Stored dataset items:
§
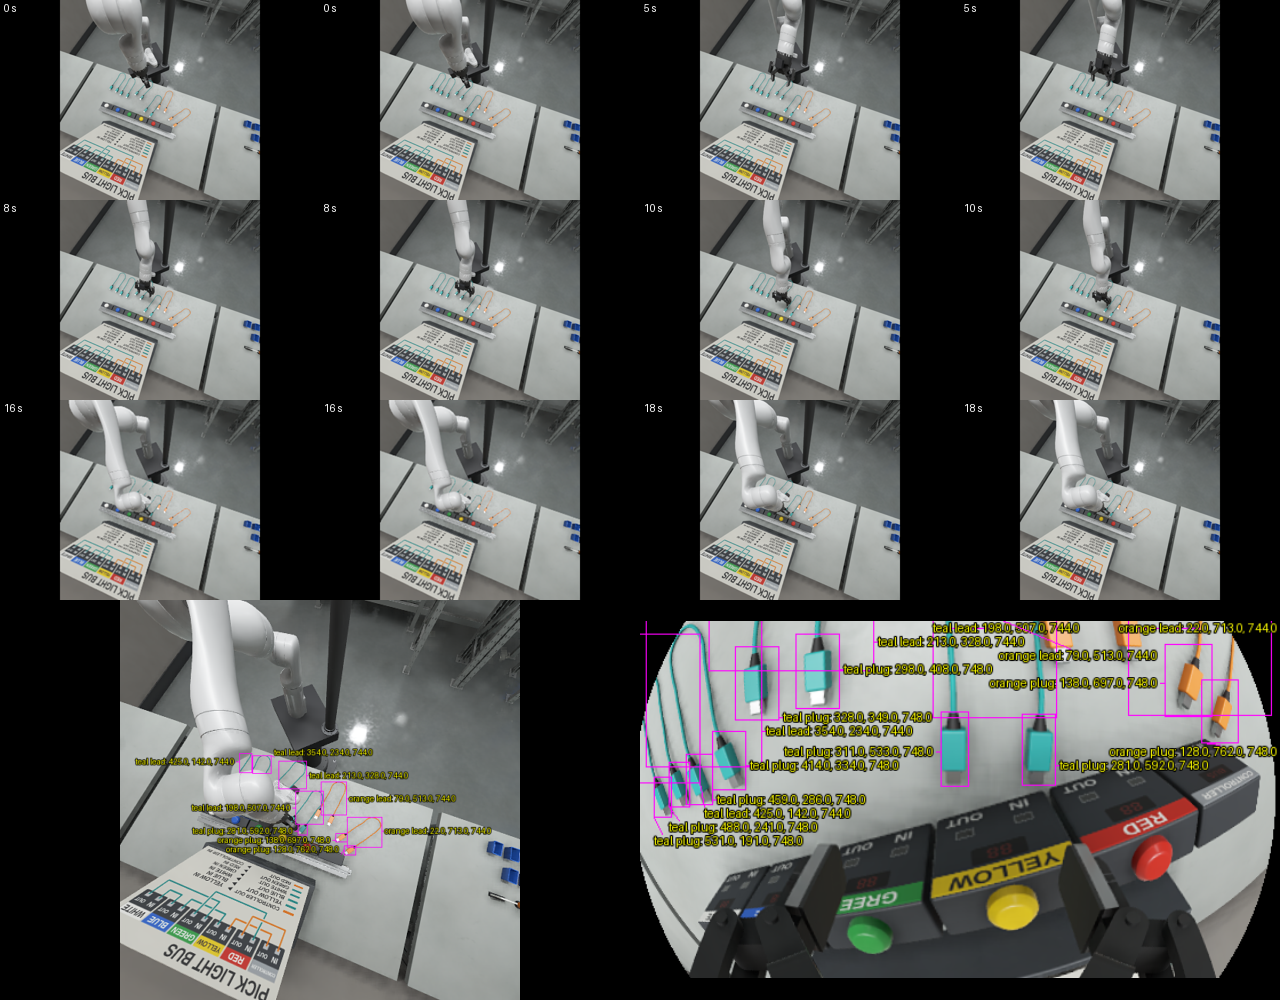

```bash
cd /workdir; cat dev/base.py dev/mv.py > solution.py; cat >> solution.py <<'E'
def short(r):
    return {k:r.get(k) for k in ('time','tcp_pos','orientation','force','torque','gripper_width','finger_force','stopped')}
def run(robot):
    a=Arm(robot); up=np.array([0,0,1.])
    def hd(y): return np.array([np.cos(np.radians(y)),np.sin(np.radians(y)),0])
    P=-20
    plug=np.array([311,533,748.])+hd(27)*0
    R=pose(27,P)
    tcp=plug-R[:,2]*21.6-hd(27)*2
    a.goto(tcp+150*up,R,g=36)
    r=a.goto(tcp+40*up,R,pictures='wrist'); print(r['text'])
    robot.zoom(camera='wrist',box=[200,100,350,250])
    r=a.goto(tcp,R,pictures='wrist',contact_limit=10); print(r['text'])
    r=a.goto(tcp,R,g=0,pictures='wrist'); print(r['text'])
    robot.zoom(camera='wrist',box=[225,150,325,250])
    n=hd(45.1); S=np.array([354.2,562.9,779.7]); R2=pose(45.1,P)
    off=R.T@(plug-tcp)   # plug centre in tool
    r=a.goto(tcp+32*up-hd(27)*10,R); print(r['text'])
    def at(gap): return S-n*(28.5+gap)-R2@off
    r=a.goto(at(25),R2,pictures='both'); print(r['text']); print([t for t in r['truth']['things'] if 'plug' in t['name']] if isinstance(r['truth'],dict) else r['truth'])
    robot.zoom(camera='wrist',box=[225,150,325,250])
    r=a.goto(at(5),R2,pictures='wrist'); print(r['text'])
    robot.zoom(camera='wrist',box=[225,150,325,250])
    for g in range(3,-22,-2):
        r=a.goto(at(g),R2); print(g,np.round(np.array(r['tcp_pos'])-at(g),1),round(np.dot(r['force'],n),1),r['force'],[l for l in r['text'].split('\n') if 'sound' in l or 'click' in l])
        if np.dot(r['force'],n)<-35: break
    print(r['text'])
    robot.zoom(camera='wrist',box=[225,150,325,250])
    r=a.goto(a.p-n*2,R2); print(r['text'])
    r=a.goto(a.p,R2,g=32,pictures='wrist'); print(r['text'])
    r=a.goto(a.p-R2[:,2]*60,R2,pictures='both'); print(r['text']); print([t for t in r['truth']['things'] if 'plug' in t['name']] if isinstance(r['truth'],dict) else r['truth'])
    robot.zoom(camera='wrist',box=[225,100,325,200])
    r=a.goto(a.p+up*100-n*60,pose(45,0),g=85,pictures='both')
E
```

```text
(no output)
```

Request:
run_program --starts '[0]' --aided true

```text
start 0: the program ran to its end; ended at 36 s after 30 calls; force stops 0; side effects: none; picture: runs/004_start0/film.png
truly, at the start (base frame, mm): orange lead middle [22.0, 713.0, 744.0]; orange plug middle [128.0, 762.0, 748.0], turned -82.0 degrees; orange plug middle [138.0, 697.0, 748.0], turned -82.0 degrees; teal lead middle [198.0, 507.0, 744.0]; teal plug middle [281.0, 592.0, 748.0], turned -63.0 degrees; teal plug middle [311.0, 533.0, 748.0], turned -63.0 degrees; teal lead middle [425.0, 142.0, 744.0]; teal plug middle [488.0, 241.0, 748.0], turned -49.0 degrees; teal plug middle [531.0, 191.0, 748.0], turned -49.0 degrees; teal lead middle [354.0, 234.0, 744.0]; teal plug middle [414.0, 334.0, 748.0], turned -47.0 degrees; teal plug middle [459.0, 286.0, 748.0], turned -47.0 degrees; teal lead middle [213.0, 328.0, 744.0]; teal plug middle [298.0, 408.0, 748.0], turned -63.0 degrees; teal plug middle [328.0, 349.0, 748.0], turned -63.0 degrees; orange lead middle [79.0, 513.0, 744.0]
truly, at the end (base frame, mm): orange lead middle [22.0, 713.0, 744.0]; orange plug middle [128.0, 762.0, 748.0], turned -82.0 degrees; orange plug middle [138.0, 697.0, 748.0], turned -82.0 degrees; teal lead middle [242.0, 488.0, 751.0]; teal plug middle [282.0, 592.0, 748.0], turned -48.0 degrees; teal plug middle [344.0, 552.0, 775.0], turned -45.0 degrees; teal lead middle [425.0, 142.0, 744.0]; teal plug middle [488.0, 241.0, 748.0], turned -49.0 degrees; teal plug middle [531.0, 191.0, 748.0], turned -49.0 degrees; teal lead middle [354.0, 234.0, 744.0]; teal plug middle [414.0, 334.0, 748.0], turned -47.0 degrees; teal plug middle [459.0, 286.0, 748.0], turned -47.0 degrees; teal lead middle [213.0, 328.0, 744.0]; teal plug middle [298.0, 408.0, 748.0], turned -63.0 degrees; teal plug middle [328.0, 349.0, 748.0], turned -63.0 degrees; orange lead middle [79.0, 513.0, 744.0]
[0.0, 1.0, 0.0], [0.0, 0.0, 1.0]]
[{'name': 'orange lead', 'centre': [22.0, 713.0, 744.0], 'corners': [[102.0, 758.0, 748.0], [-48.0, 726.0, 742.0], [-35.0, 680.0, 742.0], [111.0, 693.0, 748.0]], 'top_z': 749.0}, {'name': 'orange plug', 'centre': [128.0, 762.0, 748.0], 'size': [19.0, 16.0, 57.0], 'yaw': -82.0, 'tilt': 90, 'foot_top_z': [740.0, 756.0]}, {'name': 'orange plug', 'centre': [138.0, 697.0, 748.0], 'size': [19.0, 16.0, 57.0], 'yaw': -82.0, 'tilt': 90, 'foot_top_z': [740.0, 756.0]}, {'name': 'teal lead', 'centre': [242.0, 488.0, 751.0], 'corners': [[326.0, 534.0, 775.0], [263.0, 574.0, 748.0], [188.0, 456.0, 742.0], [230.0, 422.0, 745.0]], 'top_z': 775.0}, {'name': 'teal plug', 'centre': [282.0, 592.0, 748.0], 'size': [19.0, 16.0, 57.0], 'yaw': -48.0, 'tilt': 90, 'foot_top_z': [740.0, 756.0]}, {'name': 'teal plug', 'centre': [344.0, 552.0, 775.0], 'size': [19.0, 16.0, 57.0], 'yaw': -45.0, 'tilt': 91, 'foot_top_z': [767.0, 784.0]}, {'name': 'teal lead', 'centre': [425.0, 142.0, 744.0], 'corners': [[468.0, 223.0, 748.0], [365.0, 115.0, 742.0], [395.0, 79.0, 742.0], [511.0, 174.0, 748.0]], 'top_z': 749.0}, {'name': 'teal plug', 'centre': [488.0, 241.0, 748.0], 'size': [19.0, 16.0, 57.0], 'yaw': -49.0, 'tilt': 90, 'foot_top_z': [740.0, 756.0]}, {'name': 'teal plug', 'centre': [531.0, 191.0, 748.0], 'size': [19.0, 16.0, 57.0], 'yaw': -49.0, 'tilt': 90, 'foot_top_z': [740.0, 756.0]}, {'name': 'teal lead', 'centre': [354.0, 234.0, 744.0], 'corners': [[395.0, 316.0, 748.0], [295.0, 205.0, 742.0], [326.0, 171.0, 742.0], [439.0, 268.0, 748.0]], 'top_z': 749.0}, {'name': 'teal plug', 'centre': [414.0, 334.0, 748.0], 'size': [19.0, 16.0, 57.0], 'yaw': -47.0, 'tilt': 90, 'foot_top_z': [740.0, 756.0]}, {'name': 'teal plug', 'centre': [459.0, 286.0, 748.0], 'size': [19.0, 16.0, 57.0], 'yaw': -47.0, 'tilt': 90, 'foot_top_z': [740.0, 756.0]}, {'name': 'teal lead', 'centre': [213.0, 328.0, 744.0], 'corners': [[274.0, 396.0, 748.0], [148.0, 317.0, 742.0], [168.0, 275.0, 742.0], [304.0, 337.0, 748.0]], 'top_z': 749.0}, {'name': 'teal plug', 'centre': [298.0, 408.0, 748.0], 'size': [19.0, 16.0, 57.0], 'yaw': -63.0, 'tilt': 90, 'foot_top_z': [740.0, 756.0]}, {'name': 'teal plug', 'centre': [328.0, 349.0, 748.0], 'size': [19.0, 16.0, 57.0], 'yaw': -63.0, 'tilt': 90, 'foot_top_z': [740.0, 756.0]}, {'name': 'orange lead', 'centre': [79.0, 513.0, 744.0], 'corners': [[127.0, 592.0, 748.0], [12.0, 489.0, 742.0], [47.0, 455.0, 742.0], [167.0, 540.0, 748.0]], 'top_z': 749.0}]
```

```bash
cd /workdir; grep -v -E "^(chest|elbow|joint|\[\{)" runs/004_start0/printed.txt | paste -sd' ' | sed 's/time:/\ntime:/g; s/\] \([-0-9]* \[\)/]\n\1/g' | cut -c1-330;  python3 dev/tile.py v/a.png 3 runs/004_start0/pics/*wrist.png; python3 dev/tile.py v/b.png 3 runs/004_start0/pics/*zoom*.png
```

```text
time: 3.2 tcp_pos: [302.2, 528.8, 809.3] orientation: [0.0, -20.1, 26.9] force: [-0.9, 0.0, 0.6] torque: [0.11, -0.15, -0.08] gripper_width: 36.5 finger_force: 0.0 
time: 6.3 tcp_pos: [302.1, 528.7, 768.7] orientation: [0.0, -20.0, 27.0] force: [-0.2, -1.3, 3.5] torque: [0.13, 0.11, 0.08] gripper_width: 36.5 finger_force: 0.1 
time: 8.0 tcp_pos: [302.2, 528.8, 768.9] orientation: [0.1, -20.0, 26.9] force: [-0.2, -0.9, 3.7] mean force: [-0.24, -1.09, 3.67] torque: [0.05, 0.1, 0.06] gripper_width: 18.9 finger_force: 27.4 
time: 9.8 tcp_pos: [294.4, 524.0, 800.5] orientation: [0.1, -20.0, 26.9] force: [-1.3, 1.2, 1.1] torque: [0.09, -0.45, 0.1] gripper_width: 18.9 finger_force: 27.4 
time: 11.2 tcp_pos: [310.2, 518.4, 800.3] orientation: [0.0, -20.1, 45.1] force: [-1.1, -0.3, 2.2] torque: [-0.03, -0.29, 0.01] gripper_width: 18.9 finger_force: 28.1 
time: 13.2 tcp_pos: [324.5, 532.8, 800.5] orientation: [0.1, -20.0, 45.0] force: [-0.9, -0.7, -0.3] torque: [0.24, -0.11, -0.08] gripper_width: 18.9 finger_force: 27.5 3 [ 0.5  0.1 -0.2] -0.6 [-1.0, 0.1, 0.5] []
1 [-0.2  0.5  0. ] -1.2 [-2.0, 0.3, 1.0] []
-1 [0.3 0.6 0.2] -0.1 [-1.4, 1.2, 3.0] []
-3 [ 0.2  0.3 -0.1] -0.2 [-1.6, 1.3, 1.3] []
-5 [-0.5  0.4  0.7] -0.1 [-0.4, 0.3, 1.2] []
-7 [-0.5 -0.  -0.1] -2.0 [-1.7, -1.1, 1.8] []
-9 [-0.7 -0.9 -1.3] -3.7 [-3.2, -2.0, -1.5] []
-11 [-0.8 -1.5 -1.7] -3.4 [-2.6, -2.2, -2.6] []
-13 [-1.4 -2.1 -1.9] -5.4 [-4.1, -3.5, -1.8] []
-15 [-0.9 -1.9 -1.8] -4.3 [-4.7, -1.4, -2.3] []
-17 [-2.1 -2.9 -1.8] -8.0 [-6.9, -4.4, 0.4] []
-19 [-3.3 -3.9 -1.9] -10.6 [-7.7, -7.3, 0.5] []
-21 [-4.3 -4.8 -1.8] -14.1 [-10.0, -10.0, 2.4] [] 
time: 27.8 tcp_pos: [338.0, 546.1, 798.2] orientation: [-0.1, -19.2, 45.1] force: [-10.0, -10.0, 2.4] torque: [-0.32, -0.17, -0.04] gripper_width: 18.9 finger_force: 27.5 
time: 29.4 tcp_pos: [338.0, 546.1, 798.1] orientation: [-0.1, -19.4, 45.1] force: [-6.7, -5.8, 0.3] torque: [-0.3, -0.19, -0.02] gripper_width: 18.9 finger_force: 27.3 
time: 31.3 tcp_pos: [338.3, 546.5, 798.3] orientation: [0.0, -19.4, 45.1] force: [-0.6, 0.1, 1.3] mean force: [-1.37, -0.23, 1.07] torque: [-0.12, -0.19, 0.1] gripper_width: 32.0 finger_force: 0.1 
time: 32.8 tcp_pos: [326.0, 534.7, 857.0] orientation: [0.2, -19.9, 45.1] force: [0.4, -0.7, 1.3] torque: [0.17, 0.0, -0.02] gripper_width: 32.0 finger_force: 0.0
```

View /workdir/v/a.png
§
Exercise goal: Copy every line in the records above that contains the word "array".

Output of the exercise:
    a=Arm(robot); up=np.array([0,0,1.])
    def hd(y): return np.array([np.cos(np.radians(y)),np.sin(np.radians(y)),0])
    plug=np.array([311,533,748.])+hd(27)*0
    n=hd(45.1); S=np.array([354.2,562.9,779.7]); R2=pose(45.1,P)
        r=a.goto(at(g),R2); print(g,np.round(np.array(r['tcp_pos'])-at(g),1),round(np.dot(r['force'],n),1),r['force'],[l for l in r['text'].split('\n') if 'sound' in l or 'click' in l])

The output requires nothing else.